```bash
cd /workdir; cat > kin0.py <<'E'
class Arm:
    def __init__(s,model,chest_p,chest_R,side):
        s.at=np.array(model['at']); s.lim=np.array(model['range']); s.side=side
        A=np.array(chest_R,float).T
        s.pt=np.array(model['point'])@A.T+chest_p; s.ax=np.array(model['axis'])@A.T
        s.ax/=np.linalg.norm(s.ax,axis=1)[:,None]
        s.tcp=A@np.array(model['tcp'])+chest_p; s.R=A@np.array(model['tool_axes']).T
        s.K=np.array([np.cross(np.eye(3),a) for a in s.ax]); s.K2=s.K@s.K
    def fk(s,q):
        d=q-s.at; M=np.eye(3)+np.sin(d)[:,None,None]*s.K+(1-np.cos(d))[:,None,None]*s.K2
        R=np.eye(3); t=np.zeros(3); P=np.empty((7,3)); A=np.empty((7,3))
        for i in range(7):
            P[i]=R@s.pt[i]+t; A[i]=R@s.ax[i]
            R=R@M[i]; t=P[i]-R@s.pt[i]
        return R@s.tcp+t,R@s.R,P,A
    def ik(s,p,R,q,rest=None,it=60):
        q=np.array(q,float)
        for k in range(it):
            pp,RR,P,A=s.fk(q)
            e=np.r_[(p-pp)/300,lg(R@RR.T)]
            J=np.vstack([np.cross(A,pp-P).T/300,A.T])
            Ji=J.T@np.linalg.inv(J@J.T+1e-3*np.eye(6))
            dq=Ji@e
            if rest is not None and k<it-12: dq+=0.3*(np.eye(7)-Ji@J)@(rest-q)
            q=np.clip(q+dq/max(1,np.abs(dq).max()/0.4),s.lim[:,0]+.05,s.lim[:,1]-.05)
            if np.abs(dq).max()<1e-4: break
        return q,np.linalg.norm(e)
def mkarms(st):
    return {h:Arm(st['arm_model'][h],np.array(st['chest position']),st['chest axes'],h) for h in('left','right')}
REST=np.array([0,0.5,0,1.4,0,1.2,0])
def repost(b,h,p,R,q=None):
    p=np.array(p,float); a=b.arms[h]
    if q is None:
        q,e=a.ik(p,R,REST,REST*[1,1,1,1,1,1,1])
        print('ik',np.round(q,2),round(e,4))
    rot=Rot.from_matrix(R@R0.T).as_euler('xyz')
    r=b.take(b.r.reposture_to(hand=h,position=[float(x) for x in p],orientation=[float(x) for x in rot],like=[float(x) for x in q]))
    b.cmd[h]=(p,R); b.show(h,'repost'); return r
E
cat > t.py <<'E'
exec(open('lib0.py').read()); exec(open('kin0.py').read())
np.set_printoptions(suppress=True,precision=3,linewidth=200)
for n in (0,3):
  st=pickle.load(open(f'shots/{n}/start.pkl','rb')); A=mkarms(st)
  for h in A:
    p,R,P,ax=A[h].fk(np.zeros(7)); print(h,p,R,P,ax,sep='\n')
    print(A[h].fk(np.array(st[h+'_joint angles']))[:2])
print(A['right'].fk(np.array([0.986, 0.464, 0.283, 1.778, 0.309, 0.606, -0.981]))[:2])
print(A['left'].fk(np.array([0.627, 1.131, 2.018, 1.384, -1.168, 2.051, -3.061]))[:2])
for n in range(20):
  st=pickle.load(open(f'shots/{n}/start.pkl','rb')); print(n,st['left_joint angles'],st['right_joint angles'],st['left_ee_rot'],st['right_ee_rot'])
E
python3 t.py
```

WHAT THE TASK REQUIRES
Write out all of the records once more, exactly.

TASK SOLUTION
```bash
cd /workdir; cat > kin0.py <<'E'
class Arm:
    def __init__(s,model,chest_p,chest_R,side):
        s.at=np.array(model['at']); s.lim=np.array(model['range']); s.side=side
        A=np.array(chest_R,float).T
        s.pt=np.array(model['point'])@A.T+chest_p; s.ax=np.array(model['axis'])@A.T
        s.ax/=np.linalg.norm(s.ax,axis=1)[:,None]
        s.tcp=A@np.array(model['tcp'])+chest_p; s.R=A@np.array(model['tool_axes']).T
        s.K=np.array([np.cross(np.eye(3),a) for a in s.ax]); s.K2=s.K@s.K
    def fk(s,q):
        d=q-s.at; M=np.eye(3)+np.sin(d)[:,None,None]*s.K+(1-np.cos(d))[:,None,None]*s.K2
        R=np.eye(3); t=np.zeros(3); P=np.empty((7,3)); A=np.empty((7,3))
        for i in range(7):
            P[i]=R@s.pt[i]+t; A[i]=R@s.ax[i]
            R=R@M[i]; t=P[i]-R@s.pt[i]
        return R@s.tcp+t,R@s.R,P,A
    def ik(s,p,R,q,rest=None,it=60):
        q=np.array(q,float)
        for k in range(it):
            pp,RR,P,A=s.fk(q)
            e=np.r_[(p-pp)/300,lg(R@RR.T)]
            J=np.vstack([np.cross(A,pp-P).T/300,A.T])
            Ji=J.T@np.linalg.inv(J@J.T+1e-3*np.eye(6))
            dq=Ji@e
            if rest is not None and k<it-12: dq+=0.3*(np.eye(7)-Ji@J)@(rest-q)
            q=np.clip(q+dq/max(1,np.abs(dq).max()/0.4),s.lim[:,0]+.05,s.lim[:,1]-.05)
            if np.abs(dq).max()<1e-4: break
        return q,np.linalg.norm(e)
def mkarms(st):
    return {h:Arm(st['arm_model'][h],np.array(st['chest position']),st['chest axes'],h) for h in('left','right')}
REST=np.array([0,0.5,0,1.4,0,1.2,0])
def repost(b,h,p,R,q=None):
    p=np.array(p,float); a=b.arms[h]
    if q is None:
        q,e=a.ik(p,R,REST,REST*[1,1,1,1,1,1,1])
        print('ik',np.round(q,2),round(e,4))
    rot=Rot.from_matrix(R@R0.T).as_euler('xyz')
    r=b.take(b.r.reposture_to(hand=h,position=[float(x) for x in p],orientation=[float(x) for x in rot],like=[float(x) for x in q]))
    b.cmd[h]=(p,R); b.show(h,'repost'); return r
E
cat > t.py <<'E'
exec(open('lib0.py').read()); exec(open('kin0.py').read())
np.set_printoptions(suppress=True,precision=3,linewidth=200)
for n in (0,3):
  st=pickle.load(open(f'shots/{n}/start.pkl','rb')); A=mkarms(st)
  for h in A:
    p,R,P,ax=A[h].fk(np.zeros(7)); print(h,p,R,P,ax,sep='\n')
    print(A[h].fk(np.array(st[h+'_joint angles']))[:2])
print(A['right'].fk(np.array([0.986, 0.464, 0.283, 1.778, 0.309, 0.606, -0.981]))[:2])
print(A['left'].fk(np.array([0.627, 1.131, 2.018, 1.384, -1.168, 2.051, -3.061]))[:2])
for n in range(20):
  st=pickle.load(open(f'shots/{n}/start.pkl','rb')); print(n,st['left_joint angles'],st['right_joint angles'],st['left_ee_rot'],st['right_ee_rot'])
E
python3 t.py
```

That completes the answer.